A circle based business is rooted in relationships that are nurtured by fair and equitable exchange. Every person inside and outside of the business is viewed as equal in their humanity.” ­

Paul Hawkins, Bo Burlington David Whyte, Jim Collins and many system thinking academics are to one degree or another, talking about circle and business. Yet they have not been able to name it so because the profound, indigenous knowledge, ‘Circle Wisdom’, has been crushed by the march of empire supported businesses which treat land and people as mere commodity in a cash-to-trash system. This must change now.

Since the late eighties I have been studying with Native teachers—some, like the late Paula Underwood consulted with corporations. Others, lived relatively isolated lives teaching a few people who were willing to earn the knowledge. I also worked as a teacher in an Indian school before going into business. I learned about Circle Wisdom. My aim is to take some of what I learned from them and apply that knowledge to my situation. Circle Wisdom was once with us. I believe it is part of our lost heritage. Plato, in the Timaeus said, “…all things are alive.” How does that translate into business?

The answer is, slowly, over time and by making decisions that move us in the right direction; our true path. This is what we have done in my company, with the help of my awesome employees and talented wife, who is our jewelry designer. We have enjoyed ten straight years of double digit growth and been named by the Mayor of Santa Fe,NM, where we are located, as one of the communities most outstanding, visionary businesses. We have also had awards in our trade for outstanding service.

We have come full circle. Instead of crushing indigenous approaches, we turn towards that wisdom, using today’s contexts, to help us restore some kind of balance. If we continue on our current course, we will become extinct. So, I call this a manifesto; a doctrine which says, we must create wealth through the support of community and ecology. If we don’t, our children and their children’s children will not have a place to live.

Paul Hawkins is writing about the immune response of the planet. In these times, when it is easy to feel depressed over all the bad news, Hawkins points out that there are millions of us out there doing our thing to support the whole. And in my own small world, I am trying to work through social corporate responsibility and green practices in the jewelry world. Won’t you join my conversation in trying to understand how this might be done?



Using Circle Energy To Break Through Communication Barriers And Energy Blocks In A Critical Project

15 10 2007

I have not posted for quite some time, mainly because I do not have the time to write for 2 blogs while working on the strategic elements of our company, developing a re-design of our website and attending shows most weekends in Aug/Sept. Fairjewelry.org was prioritized over circlemanifesto, for now.

We are nearly done with the re-design of celticjewelry.com. It should launch late Oct. A test version is already on line. The new design will incorporate a rating (FRE=fair, responsible and ecological) that can serve as a model for transparency for other jewelry companies.

Earlier this week the project seemed to be at an impasse over several issues. I wrote the following in response to one of our web consultants when he asked,

“Was it a design breakthrough or a team/psychological breakthrough?”

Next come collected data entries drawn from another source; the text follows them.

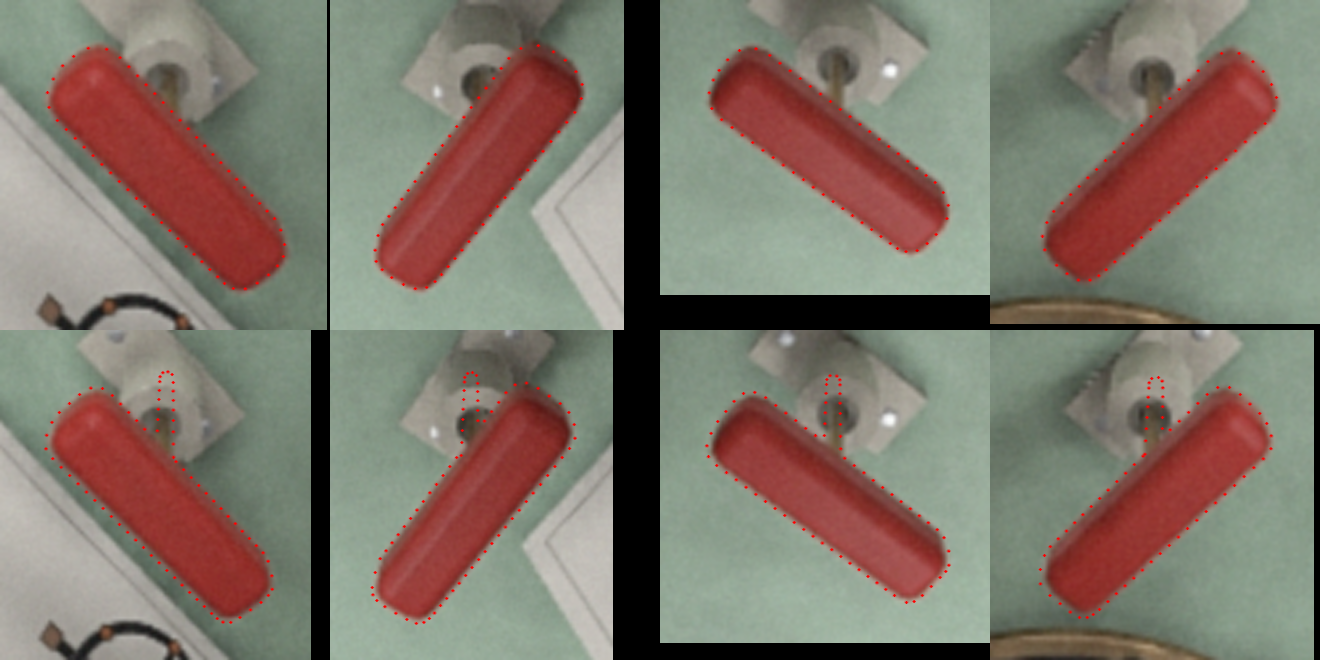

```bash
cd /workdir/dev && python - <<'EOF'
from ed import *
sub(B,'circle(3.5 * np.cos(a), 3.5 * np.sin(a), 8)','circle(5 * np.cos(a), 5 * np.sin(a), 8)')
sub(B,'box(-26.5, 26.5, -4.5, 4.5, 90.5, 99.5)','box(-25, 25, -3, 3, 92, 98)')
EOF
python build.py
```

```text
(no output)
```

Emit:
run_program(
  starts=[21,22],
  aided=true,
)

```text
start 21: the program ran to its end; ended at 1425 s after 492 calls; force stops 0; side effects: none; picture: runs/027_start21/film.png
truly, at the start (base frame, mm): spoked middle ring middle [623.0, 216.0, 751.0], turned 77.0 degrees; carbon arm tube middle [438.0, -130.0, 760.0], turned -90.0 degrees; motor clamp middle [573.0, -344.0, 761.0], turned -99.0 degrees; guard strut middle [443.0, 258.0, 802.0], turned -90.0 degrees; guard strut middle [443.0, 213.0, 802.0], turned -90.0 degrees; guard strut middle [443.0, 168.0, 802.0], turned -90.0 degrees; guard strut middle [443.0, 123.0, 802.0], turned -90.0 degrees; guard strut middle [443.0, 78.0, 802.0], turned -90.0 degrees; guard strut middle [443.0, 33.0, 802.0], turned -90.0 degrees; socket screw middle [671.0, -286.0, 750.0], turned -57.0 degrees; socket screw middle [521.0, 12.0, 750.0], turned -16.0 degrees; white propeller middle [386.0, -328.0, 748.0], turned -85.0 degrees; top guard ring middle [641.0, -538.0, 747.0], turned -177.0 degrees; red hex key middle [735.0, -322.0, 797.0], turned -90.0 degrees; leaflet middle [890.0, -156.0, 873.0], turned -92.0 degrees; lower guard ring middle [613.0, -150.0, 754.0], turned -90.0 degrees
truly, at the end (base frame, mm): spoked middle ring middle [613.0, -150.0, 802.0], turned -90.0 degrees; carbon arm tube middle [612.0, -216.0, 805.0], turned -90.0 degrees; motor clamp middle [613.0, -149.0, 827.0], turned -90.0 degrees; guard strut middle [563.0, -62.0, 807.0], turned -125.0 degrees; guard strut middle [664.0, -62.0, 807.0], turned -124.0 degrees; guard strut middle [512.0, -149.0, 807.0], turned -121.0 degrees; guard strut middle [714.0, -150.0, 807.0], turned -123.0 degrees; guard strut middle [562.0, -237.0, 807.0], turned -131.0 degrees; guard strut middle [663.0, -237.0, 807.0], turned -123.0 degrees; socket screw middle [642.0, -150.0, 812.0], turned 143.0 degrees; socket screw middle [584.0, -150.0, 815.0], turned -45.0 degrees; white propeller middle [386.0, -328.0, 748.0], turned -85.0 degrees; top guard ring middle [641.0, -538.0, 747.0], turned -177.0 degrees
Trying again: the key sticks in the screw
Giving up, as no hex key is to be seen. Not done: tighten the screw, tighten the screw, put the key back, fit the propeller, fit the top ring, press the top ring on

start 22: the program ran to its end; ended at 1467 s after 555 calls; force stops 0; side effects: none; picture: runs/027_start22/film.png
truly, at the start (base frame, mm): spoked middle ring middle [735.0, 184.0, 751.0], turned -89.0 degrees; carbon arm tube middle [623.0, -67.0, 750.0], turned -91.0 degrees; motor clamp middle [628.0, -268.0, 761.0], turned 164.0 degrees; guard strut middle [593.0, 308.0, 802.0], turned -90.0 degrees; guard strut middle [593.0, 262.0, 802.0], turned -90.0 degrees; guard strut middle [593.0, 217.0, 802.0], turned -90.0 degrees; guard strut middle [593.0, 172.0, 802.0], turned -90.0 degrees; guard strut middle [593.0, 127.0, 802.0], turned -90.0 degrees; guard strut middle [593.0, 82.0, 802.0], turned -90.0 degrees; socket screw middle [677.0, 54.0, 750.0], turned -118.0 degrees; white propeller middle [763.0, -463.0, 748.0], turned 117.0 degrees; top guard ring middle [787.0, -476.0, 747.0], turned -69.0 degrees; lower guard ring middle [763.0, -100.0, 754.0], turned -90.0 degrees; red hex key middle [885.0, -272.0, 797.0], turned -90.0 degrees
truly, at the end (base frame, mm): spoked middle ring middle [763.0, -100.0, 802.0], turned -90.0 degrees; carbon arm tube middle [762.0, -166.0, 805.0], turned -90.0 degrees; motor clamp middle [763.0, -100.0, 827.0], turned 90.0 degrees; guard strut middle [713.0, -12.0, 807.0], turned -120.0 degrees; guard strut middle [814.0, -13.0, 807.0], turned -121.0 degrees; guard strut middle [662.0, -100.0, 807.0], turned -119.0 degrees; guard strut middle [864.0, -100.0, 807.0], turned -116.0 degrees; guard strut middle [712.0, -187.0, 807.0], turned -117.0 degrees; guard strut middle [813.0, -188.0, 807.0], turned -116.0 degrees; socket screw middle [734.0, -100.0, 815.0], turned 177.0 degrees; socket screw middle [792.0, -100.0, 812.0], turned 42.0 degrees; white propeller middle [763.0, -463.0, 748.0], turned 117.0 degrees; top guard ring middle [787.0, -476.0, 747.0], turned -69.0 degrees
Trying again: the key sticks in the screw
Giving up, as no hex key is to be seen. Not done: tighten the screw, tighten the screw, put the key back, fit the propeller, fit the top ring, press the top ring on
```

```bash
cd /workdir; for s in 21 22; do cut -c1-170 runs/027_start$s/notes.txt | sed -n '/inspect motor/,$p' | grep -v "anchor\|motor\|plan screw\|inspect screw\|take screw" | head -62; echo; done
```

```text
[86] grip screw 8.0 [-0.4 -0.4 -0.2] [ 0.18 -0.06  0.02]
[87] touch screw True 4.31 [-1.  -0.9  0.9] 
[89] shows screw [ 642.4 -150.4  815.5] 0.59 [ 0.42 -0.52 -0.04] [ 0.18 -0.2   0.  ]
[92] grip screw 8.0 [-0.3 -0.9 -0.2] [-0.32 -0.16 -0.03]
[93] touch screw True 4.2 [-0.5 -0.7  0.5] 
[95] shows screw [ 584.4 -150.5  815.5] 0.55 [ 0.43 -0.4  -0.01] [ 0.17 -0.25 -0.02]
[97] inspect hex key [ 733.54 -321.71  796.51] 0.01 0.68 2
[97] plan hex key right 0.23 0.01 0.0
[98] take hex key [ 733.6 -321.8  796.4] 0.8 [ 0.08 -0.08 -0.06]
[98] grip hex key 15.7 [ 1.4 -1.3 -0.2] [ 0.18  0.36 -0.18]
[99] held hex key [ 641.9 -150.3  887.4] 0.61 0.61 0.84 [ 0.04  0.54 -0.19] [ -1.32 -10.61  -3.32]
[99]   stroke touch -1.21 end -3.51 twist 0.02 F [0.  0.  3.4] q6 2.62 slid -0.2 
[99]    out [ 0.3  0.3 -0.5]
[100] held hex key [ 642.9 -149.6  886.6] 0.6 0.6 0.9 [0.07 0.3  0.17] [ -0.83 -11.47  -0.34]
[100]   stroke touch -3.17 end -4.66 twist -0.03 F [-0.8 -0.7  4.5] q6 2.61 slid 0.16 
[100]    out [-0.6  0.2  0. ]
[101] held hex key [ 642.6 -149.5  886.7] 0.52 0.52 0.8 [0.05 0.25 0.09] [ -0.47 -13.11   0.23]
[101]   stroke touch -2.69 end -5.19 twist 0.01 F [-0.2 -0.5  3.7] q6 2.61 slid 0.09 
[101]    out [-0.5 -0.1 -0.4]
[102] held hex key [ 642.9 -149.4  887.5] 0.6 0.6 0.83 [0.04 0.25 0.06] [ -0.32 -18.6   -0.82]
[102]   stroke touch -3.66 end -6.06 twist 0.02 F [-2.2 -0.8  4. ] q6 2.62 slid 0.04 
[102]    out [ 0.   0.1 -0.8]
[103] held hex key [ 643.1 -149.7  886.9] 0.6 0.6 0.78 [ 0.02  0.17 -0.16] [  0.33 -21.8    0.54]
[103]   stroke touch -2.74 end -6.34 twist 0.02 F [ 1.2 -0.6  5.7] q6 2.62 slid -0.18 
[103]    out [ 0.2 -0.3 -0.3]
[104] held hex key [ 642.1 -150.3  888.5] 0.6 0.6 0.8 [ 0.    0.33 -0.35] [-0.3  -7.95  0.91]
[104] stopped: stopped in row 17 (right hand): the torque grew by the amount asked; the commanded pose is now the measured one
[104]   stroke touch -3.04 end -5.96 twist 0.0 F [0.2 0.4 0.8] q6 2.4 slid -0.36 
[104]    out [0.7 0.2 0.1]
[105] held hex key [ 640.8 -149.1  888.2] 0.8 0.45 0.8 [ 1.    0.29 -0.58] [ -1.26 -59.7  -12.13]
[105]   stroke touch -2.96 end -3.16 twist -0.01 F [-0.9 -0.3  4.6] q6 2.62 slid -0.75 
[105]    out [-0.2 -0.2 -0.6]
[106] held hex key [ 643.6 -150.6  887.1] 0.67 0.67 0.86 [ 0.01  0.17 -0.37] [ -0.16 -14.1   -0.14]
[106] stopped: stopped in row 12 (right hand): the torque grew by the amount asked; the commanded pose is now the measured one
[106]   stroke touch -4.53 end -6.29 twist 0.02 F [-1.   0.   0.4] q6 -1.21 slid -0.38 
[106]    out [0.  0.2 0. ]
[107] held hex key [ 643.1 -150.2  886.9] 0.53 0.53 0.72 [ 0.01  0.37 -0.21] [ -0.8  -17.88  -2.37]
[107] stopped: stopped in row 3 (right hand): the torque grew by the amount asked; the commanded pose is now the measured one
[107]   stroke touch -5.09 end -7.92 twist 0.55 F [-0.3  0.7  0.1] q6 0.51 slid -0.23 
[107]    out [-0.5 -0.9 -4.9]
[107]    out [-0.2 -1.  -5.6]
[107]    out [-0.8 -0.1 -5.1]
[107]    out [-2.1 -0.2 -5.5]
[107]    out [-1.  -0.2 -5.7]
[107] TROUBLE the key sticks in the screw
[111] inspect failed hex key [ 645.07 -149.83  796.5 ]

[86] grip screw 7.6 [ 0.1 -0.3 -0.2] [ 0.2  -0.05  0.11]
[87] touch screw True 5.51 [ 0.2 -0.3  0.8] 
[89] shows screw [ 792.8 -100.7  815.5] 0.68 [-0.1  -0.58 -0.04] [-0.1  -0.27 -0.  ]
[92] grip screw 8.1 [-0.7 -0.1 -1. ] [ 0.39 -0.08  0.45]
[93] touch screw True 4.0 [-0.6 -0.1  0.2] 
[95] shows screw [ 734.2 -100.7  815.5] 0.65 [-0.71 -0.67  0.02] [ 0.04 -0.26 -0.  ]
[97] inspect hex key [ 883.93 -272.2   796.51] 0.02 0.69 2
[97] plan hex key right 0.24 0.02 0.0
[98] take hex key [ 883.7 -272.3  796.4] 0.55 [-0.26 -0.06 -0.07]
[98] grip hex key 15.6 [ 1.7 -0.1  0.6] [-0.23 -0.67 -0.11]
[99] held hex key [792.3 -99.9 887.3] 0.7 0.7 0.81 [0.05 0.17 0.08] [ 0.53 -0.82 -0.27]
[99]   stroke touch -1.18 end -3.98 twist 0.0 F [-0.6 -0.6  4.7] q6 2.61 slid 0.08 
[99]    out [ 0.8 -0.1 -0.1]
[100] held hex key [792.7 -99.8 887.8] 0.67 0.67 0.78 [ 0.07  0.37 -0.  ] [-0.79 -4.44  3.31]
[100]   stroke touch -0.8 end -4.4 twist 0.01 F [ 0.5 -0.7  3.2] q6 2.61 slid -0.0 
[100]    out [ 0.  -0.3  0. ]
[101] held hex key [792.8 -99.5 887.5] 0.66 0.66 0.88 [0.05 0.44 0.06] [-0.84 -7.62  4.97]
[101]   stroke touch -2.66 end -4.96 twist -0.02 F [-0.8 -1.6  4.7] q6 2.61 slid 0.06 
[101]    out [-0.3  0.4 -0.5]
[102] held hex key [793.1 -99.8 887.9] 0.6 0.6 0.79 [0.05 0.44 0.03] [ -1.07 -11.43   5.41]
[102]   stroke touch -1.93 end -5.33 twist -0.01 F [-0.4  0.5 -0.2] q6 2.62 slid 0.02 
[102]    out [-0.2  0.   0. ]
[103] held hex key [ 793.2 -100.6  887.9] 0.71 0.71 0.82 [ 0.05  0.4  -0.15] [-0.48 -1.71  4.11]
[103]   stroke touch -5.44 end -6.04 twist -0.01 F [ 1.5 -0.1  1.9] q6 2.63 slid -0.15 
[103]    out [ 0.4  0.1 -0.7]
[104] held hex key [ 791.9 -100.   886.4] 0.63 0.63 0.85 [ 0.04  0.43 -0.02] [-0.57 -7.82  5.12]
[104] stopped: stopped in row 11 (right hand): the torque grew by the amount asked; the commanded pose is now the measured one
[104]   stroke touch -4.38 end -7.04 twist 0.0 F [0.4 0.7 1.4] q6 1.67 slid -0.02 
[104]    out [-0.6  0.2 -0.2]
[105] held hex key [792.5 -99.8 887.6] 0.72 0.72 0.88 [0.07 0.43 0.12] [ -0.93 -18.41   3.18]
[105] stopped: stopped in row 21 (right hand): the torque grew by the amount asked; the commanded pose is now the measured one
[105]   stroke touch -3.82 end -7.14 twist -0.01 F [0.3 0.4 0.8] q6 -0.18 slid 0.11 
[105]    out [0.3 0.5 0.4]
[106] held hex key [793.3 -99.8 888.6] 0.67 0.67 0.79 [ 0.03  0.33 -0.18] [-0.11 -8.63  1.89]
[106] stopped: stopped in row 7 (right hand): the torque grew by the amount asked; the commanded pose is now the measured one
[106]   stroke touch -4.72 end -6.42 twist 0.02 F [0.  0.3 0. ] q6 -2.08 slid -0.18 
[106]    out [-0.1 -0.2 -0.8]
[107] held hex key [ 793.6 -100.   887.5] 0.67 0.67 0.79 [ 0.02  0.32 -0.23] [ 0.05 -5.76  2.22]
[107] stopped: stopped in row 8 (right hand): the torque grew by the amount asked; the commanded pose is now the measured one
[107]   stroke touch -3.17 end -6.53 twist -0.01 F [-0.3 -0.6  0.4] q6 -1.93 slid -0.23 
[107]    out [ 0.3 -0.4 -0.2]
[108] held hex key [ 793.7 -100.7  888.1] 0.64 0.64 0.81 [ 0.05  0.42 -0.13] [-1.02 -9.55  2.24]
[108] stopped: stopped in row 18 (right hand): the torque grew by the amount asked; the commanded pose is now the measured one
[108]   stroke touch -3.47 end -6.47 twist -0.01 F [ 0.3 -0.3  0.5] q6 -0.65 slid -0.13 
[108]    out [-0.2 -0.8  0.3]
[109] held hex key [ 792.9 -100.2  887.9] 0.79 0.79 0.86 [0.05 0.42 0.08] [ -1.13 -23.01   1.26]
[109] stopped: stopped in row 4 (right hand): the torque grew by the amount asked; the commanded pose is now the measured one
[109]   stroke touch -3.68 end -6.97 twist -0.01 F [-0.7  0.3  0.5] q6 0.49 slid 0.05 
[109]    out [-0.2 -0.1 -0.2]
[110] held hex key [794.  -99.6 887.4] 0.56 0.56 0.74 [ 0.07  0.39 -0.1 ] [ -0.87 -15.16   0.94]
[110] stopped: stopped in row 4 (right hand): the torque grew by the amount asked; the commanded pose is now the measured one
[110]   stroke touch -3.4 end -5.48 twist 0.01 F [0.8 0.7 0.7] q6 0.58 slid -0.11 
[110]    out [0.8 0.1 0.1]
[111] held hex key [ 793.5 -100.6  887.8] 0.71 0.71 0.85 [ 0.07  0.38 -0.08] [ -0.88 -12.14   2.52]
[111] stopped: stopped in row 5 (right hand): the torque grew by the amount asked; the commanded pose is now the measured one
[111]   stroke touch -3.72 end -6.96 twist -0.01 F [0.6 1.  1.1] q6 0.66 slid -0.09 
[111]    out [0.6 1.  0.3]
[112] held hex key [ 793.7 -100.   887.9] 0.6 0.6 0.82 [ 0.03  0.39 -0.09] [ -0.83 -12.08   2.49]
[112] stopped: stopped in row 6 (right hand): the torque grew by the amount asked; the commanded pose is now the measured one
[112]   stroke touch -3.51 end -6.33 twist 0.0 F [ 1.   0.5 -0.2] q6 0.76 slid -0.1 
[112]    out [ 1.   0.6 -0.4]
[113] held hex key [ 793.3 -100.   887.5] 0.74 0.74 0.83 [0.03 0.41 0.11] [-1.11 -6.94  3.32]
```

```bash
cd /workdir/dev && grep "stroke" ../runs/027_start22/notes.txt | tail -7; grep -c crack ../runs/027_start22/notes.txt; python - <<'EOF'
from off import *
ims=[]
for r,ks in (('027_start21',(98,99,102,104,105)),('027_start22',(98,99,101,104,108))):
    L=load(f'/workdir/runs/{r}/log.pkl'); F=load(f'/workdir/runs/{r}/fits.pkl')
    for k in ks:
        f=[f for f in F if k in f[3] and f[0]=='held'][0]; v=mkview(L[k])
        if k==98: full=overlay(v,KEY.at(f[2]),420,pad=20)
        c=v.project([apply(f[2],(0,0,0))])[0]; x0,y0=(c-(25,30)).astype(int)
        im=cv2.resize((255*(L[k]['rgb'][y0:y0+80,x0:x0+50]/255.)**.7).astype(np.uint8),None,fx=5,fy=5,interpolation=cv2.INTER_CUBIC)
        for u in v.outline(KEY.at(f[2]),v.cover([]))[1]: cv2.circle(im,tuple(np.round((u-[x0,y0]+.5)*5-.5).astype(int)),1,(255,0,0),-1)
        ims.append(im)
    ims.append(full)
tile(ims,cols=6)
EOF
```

He said my response was a great blog post, which I would not have noted because I tend to think about blog posts as finished articles. But here’s what I said:

“On Weds I came home too stressed out about the whole thing. I wanted this project done by early September and I feel that the longer it gets put off the more sales we are missing. There was difficulty in communication around design, especially between Helen and the rest of us, and much of that centered around terminology. The information between Bob (our web tech person) and Helen around design was often channeled between me which did not work. I didn’t understand what Helen was saying anyway, partially because of my emotional reaction to her emotional reaction.”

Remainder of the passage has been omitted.